新型コロナ:後遺症リスク「喫煙者」8.39倍、睡眠の質が悪い人は3.53倍

 新型コロナウイルス感染症(COVID-19、以下、新型コロナ)で無視できないのは、感染者が増えればそれだけ後遺症(罹患後症状、遅延症状)の患者も増えることだ。オミクロンによる第7波の感染者は膨大な数になっているが、英国の研究によれば喫煙者の後遺症リスクは非喫煙者の8.39倍という結果が出た(この記事は2022年9月12日時点の情報に基づいています)。

後遺症患者、オミクロンで激増か

 怪我や病状が改善されて治療を終えてからも何らかの症状が続く、いわゆる後遺症に悩む人は多い。新型コロナでも2020年5月頃から後遺症が問題視され始めたが、日本の厚生労働省が出した手引によれば、新型コロナの後遺症は「3カ月ほどで約2/3は回復」するとしている。

 だが、新型コロナに感染した患者の8割以上が、何らかの後遺症に悩まされている(※1)。例えば、英国の研究では退院後の5カ月で10人中2.5人しか完全に回復せず、1年後でもほとんど病状の改善がみられないケースも多いという(※2)。

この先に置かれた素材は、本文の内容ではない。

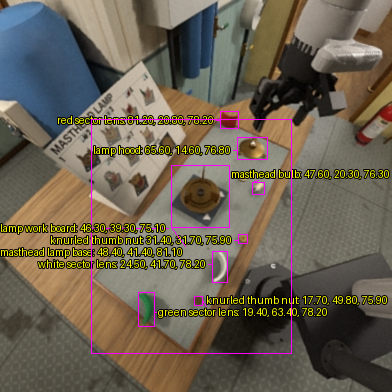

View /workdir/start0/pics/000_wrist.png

 後遺症の代表的な症状としては、倦怠感をはじめ、息切れ、味覚・嗅覚の障害、思考力や記憶への影響、脱毛、関節痛などがある。注意しなければならないのは、こうした新型コロナの後遺症が症状の軽かった人でも起きることだ(※3)。茨城県のアンケート調査によれば、無症状者や軽症者でも6割以上に後遺症の症状がみられたという。

生活習慣は後遺症に関係するか

 新型コロナの後遺症は大きな問題になりつつあるが、最近、英国ユニバーシティ・カレッジ・ロンドンの研究グループが新型コロナに過去一回だけ感染した英国の成人1581人(無作為抽出ではない)を対象に、感染の前の月にどんな生活習慣をしていたのかを調べ、後遺症との関係を分析した研究が発表された(※4)。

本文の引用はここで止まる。